Mobilfunkausbau: Telefonica entgeht Strafzahlung in Deutschland
Wie die Bundesnetzagentur mitteilt, habe der spanische Telekommunikationsanbieter Telefonica ein Zwischenziel beim LTE-Mobilfunkausbau erreicht und muss daher doch keine Strafzahlung leisten.
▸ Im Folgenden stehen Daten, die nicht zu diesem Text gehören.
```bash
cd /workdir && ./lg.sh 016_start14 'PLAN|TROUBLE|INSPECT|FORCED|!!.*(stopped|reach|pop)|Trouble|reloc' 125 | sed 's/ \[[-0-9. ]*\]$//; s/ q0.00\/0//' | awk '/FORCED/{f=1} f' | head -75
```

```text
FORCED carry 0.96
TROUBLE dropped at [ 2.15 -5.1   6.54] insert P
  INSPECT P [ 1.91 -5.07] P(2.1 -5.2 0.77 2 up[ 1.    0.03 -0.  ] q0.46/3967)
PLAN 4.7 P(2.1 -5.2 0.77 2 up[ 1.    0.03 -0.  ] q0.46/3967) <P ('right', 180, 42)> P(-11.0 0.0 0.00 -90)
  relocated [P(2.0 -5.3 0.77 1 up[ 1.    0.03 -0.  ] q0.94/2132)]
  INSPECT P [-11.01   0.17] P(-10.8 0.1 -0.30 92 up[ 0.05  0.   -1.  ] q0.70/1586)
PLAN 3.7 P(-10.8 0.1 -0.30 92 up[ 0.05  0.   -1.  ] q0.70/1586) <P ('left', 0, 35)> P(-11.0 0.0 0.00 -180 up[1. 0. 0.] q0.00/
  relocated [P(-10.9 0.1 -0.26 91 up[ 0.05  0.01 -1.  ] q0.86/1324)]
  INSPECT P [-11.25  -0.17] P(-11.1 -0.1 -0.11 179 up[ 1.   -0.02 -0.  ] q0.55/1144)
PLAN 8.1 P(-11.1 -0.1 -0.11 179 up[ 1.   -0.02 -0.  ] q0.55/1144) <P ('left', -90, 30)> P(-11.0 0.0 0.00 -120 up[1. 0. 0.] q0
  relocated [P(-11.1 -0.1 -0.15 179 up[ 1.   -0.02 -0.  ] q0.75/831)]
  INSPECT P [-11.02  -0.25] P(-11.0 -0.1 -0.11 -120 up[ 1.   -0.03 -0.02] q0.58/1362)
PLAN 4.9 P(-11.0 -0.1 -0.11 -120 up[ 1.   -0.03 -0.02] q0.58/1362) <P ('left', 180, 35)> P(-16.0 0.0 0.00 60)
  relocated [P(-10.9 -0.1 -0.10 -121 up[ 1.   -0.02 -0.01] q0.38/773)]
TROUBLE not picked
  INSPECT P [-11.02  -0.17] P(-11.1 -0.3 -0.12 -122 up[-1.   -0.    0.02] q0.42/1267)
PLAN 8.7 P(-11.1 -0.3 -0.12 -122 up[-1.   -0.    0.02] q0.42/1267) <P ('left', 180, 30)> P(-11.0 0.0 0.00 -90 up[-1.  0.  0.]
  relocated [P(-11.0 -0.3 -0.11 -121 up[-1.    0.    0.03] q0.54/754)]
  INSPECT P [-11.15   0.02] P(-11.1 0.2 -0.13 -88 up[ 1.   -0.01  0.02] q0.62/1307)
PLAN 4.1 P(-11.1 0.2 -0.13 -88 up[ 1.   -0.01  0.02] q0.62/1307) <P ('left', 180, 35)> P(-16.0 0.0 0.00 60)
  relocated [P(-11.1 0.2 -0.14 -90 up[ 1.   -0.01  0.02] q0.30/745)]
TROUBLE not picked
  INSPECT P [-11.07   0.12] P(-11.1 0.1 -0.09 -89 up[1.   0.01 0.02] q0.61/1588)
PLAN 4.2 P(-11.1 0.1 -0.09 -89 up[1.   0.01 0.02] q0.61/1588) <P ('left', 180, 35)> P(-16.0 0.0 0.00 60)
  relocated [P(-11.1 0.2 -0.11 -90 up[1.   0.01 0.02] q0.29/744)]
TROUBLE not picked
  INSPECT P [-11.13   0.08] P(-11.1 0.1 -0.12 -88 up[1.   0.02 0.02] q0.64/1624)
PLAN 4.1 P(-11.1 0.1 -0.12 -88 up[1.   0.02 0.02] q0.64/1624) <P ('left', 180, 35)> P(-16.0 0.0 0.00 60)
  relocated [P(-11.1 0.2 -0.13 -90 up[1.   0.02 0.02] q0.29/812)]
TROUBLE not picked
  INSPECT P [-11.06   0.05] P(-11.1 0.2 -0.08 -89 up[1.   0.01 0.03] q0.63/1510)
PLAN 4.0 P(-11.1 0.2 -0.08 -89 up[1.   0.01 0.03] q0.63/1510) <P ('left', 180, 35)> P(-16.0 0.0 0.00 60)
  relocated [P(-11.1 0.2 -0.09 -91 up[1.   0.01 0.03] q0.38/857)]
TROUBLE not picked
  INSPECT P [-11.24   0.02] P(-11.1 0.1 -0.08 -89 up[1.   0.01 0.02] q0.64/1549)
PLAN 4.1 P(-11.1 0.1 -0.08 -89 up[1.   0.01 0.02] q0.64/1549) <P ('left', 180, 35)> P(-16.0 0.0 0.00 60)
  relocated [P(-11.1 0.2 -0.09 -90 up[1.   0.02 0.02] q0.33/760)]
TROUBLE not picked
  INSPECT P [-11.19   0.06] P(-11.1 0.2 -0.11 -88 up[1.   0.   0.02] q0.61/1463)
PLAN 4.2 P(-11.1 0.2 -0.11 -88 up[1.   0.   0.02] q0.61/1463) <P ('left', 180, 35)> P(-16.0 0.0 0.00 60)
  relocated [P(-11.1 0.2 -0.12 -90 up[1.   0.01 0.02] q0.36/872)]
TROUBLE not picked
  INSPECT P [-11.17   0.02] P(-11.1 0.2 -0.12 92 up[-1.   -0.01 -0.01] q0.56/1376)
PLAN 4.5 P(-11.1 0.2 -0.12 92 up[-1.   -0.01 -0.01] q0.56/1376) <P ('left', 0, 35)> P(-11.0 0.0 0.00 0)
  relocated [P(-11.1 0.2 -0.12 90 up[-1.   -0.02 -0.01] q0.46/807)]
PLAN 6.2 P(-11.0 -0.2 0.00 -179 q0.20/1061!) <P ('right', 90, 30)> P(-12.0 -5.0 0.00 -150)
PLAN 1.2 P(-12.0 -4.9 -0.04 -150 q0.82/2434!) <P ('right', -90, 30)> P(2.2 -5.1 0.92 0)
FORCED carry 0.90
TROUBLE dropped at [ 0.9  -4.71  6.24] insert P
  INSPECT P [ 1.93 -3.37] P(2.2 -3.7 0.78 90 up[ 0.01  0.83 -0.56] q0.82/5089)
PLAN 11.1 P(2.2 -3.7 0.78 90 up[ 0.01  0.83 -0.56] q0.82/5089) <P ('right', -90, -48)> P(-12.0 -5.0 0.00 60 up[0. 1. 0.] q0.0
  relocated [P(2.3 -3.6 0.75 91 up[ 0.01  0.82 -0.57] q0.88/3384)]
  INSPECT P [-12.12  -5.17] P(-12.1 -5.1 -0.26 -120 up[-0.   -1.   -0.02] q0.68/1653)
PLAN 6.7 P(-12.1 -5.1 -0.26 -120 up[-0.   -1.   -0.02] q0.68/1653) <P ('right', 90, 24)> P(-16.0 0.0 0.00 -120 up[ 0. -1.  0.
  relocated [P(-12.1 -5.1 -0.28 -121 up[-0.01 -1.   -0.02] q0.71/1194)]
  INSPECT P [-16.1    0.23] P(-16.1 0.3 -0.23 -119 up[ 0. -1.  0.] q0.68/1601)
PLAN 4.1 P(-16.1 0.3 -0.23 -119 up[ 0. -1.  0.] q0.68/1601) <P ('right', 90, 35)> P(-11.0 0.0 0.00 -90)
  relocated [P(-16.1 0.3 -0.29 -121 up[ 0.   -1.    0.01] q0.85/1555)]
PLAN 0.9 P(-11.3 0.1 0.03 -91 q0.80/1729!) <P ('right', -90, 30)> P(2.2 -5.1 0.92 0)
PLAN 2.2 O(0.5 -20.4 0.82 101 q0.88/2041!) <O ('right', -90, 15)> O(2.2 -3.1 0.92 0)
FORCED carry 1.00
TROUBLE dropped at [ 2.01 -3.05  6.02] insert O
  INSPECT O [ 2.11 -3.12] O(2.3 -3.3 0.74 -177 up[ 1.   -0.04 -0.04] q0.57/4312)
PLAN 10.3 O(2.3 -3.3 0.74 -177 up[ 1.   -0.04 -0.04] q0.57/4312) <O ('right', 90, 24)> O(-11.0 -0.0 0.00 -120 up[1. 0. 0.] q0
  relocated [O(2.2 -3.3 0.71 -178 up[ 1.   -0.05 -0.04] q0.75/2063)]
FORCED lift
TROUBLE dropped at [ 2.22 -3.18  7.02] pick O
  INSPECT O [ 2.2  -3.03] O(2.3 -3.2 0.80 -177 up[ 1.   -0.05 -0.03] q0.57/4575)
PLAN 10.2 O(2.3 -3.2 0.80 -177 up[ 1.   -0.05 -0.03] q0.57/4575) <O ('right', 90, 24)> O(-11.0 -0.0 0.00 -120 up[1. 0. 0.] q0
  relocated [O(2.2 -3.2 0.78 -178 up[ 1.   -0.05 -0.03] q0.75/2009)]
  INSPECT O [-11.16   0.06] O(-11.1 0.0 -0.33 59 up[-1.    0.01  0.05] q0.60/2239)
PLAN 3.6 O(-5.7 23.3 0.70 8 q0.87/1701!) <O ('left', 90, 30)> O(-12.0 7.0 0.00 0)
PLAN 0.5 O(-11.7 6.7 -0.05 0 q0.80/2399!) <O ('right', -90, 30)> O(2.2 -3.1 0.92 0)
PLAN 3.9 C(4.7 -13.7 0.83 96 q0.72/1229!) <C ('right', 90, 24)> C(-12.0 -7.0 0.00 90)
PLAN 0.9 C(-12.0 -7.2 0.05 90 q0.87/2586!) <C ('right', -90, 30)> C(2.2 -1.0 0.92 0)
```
Ursprünglich haben sich die Provider Deutsche Telekom, Vodafone und Telefonica im Jahr 2015, als sie die LTE-Frequenzen von der Bundesnetzagentur ersteigert haben, verpflichtet, bis Ende 2019 alle ICE-Strecken und Bundesautobahnen mit LTE-Netz zu versorgen. Diese Auflagen sind jedoch nicht eingehalten worden. Die fällige Strafe betrug bislang nur 100.000 Euro für die Provider. Wie wir berichteten, drohte dem Telekommunikationsanbieter Telefonica Deutschland wohl eine Strafzahlung in Millionenhöhe, weil der Anbieter sein LTE-Netz in Deutschland am wenigsten ausgebaut hatte im Vergleich zur Konkurrenz von Vodafone und der Deutschen Telekom. Nun verkündet die Bundesnetzagentur, dass Telefonica ein Zwischenziel erreicht habe und so doch keine Strafe zahlen muss. Bis zum Stichtag dem 31. Juli habe das Unternehmen das Ausbauziel erreicht, daher sieht die Bundesnetzagentur nun davon ab, die Strafe in Höhe von 600.000 Euro zu verhängen.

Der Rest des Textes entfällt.